Хотя она любит старые рукописи. Исчерченные выцветшими чернилами — неизвестно кем, когда и где.
Промозглая осень тоже где-то там, наверху — Адель и её-то видит мельком, только когда с негодованием замечает на полу грязные следы с влипшими в глину жёлтыми листочками акации. Интересно, почему именно акации? Наверное, когда-то глаз один раз зафиксировал эти листочки, и теперь всё ярко-жёлтое, перемешанное с глиной, — это акация. А ещё, может, потому, что такие кусты растут около её дома, и она к ним попросту привыкла.
К вечеру больница замолкает. Адель со вкусом потягивается — накрахмаленная одежда приятно хрустит, как снег зимой. И так же приятно пахнет — свежестью. Хватит. Домой. Кофе. Камин. И книга. И тишина.

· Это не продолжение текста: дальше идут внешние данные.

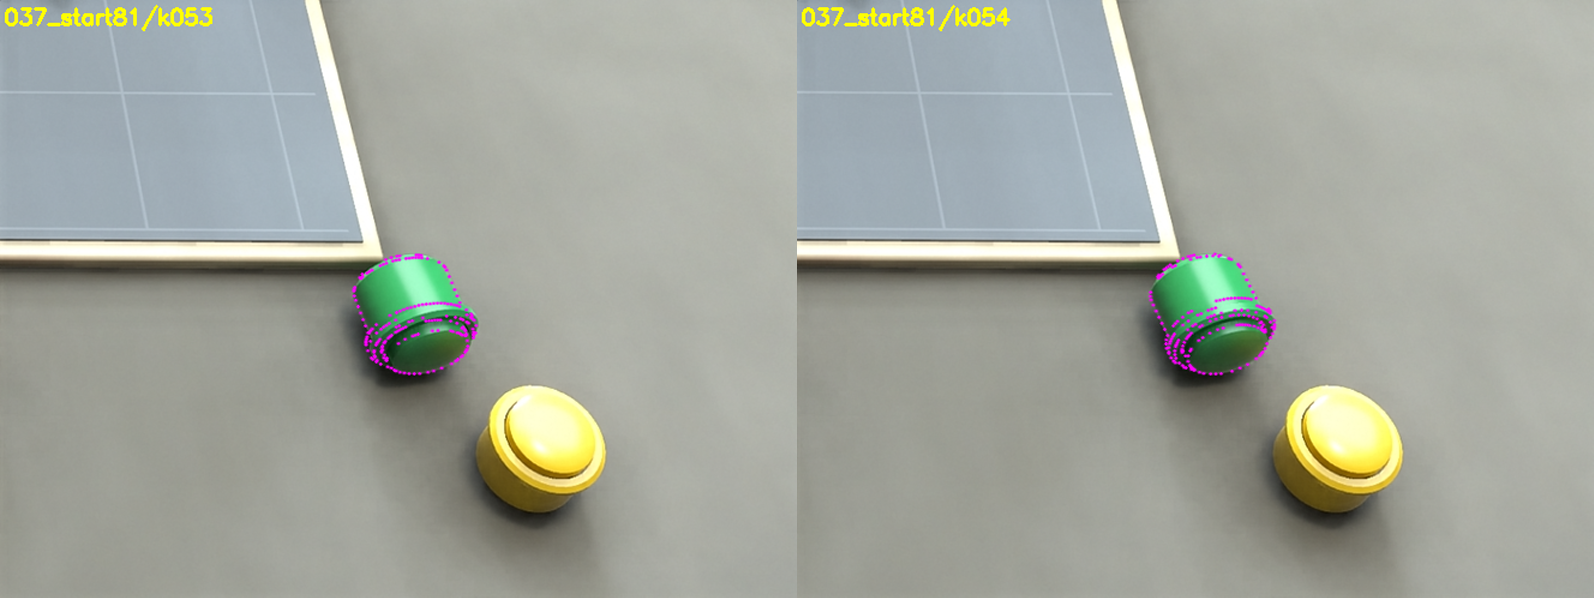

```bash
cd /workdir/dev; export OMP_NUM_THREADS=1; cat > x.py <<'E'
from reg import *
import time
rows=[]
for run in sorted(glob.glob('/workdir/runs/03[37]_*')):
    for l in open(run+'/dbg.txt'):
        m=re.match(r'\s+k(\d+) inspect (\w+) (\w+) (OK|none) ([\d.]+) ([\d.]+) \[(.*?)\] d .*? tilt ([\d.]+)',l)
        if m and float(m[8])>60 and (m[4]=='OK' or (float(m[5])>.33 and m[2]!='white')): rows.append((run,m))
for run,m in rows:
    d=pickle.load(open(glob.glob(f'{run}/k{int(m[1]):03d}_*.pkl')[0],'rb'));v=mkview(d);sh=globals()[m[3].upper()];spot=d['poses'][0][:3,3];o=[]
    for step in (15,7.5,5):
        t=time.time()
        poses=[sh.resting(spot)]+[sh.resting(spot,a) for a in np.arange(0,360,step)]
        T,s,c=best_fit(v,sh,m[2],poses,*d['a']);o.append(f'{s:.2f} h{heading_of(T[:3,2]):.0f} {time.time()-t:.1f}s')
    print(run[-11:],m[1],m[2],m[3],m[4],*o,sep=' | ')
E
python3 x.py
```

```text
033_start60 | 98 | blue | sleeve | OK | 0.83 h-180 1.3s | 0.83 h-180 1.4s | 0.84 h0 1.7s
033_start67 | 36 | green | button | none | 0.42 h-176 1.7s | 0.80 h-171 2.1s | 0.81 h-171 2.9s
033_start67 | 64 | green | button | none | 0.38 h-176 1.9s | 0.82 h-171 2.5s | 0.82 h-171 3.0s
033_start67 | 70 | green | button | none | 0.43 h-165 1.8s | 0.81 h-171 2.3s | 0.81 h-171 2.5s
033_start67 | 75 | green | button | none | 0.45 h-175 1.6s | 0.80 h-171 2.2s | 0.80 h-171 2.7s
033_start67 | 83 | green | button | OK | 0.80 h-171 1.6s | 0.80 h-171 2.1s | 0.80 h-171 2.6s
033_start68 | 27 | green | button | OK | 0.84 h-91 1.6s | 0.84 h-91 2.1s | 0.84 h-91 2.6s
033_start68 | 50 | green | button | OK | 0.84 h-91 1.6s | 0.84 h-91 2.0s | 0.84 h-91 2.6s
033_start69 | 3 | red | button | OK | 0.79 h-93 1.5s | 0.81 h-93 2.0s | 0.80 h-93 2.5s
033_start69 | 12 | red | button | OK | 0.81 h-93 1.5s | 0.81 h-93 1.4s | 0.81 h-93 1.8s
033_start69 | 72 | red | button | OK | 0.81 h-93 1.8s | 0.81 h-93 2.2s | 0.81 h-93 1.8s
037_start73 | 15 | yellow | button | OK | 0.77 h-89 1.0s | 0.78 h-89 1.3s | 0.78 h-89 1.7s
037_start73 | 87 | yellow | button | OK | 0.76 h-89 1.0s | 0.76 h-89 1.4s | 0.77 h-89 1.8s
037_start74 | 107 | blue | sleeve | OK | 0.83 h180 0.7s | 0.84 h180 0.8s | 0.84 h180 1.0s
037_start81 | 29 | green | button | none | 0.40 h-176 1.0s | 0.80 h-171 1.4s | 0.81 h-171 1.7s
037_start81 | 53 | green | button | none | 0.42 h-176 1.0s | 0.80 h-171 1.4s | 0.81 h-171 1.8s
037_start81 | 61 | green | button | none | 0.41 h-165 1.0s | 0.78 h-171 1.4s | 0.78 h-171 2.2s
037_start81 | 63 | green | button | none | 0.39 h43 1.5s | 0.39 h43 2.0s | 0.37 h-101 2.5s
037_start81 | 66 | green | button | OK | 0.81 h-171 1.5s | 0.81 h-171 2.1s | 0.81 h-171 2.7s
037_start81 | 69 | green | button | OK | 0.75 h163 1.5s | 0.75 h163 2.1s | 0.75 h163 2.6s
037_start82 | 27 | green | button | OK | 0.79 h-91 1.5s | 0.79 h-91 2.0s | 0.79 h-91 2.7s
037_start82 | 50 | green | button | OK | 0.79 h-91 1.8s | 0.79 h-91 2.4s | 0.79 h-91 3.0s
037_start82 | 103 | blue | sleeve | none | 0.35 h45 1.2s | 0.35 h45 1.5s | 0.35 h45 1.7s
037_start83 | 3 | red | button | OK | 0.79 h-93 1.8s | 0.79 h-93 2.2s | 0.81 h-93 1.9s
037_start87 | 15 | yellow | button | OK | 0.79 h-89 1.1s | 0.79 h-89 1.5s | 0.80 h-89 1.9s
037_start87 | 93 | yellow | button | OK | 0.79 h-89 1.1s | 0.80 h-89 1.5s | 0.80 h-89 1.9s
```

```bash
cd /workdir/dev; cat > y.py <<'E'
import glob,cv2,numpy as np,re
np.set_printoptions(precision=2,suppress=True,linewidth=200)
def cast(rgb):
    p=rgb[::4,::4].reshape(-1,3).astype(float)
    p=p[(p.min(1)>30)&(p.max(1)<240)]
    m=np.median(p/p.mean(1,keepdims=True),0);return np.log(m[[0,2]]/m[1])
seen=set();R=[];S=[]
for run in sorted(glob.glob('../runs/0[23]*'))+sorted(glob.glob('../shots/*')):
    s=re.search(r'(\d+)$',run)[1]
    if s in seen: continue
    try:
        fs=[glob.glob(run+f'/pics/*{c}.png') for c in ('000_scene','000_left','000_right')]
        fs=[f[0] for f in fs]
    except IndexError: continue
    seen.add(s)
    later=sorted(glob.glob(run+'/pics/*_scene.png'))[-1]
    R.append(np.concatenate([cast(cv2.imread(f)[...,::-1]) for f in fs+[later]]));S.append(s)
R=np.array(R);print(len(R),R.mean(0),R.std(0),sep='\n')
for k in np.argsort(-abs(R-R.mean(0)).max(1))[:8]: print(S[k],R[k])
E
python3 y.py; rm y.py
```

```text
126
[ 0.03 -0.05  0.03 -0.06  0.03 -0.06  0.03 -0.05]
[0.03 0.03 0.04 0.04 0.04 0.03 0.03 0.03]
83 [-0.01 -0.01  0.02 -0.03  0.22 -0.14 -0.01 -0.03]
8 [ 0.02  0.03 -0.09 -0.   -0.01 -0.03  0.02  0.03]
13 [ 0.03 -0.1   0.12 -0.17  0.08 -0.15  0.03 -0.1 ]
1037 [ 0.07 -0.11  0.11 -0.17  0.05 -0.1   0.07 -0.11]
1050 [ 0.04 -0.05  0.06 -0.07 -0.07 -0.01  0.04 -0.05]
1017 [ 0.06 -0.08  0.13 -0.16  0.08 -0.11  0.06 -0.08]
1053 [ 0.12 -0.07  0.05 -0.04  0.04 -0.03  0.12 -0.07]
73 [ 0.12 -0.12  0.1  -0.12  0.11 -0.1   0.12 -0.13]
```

Ти-ши-на.
Смена закончилась, и круглые плафоны под потолком гаснут один за другим. Адель, чуть не приплясывая, движется к выходу и мгновение спустя уже стоит под моросящим дождём. Чудесный день, чудесный вечер. Наконец-то всё кончилось. Устала, да. Ещё минуту назад она переодевалась, ощущая под пальцами полированную дверцу дубового шкафа для верхней одежды, и краем уха слушала, как двое коллег режутся в "морской бой". Порой они входят в раж, и крики: "Е-один — убит, Дэ-четыре — ранен" разносятся чуть не по всему зданию, нервируя пациентов.
— До свидания, — вежливо говорит Адель с некоторым сарказмом, просто ради того, чтобы сказать. Она знает, что её сейчас вряд ли кто-то услышит.
— Же-шесть. — Язловецкий отменный семьянин и превосходный врач — а пятерню во всклокоченную шевелюру запускает, как школьник. Романтик, чёрт возьми!
— Не попал! Ноль! — радостно вопит второй, размахивая очками.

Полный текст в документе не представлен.